Transparency is a bit of a problem for 'traditional' corruption. However, there are other ways of extracting value. A large portion of UK corruption involves how the public sector is run and how it purchases goods and services. This is not about back-handers. It is about rent-seeking behaviour (
https://en.wikipedia.org/wiki/Rent-seeking ). This is the manner in which countless contracts go through due process but still go to the usual suspects. It is also the manner in which former senior civil servants and politician acquire lucrative positions in the private sector. It goes well beyond that however. The corruption pyramid that exists in Afghanistan or Nigeria that gets everyone a cut acts here with bureaucratic rents as currency rather than pounds or afghani or naira.
Generations ago, as the public sector was just beginning its vast expansion, public sector jobs were poorly paid and offered mainly security (although influence cannot be excluded from the calculation). For instance, until relatively recent times, soldiers' and police officers' pay was abysmal. Likewise civil servants and local government staff. Now, public sector pay is in the normal range, conditions and allowances are of a high standard, security ... eh ... still exists in many quarters, and influence is perhaps less easily exercised. Security and conditions of employment are sufficient to place ordinary workers of the public sector above their private sector friends in terms of their overall well-being. Low levels of manipulation of public assets and decision-making serve to reinforce the security of public servants and reduces the overall effectiveness of the economy in both the public and private sectors. Permissions, or simply incompetence, from above, create the next layer of the pyramid as effectively as a cut of the back-hander does in other territories.

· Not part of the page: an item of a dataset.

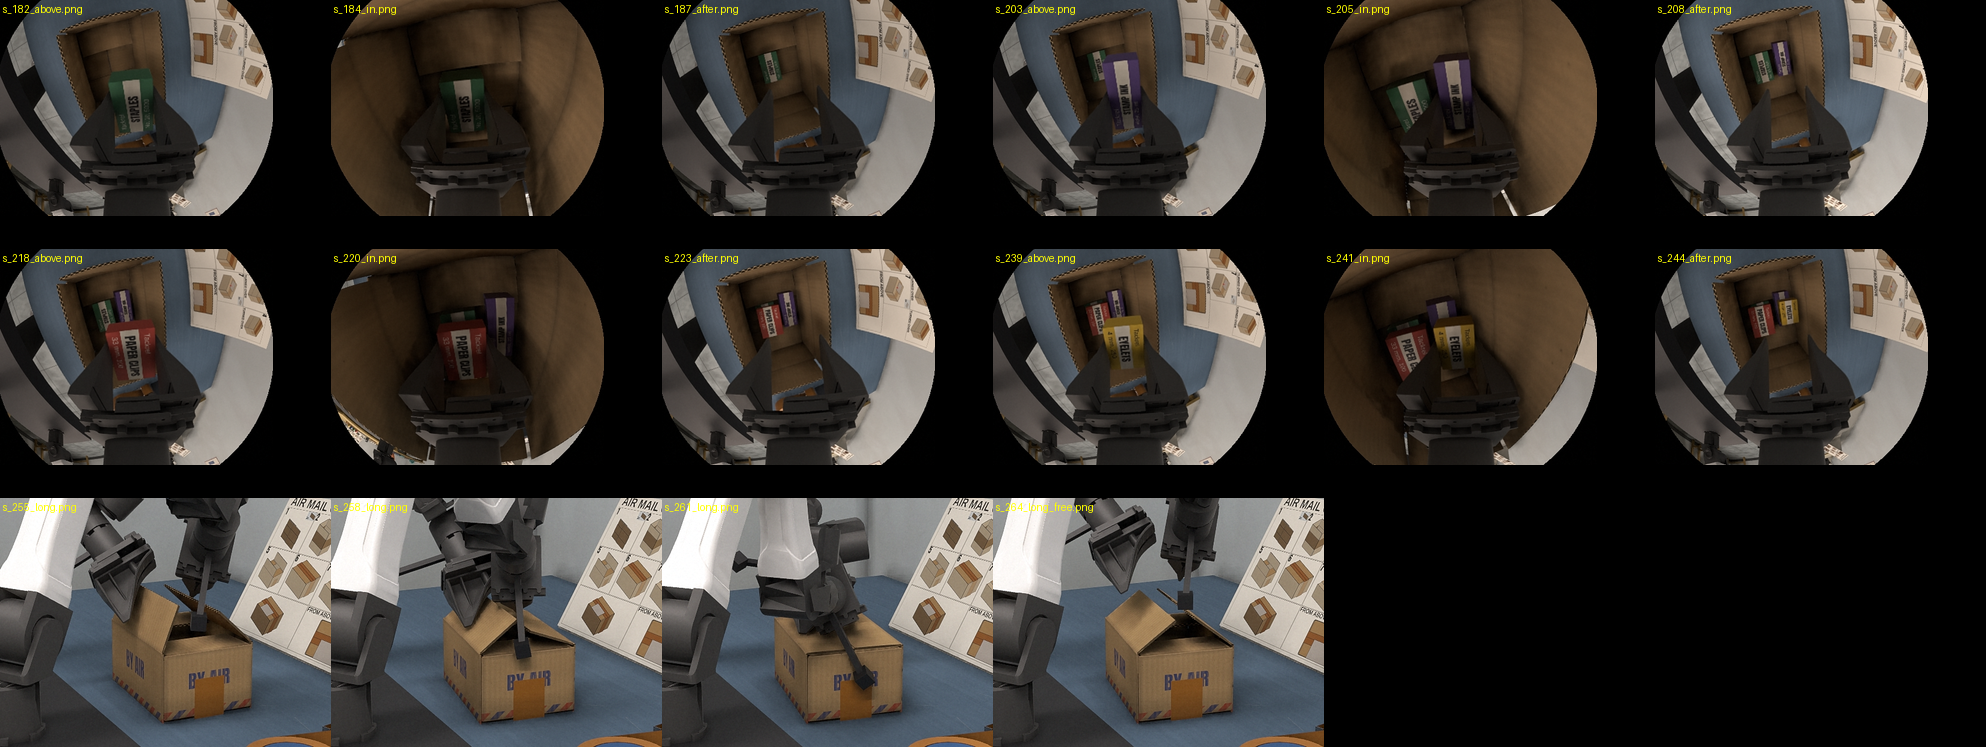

One of the horrifying things about managing a government contract is that you can follow all the EU guidelines to the letter and still end up with a bunch of useless idiots bidding in the final stage. That is a bad bad feeling. When reflecting on such an event, it becomes clear that if an unsatisfactory outcome can result from a diligent process then a corrupt outcome is not difficult to organise. The only difference from the old days is that you now have a pile of paperwork to prove you did your best. That is just one area where low levels of manipulation can operate in spite of the best efforts of legislators.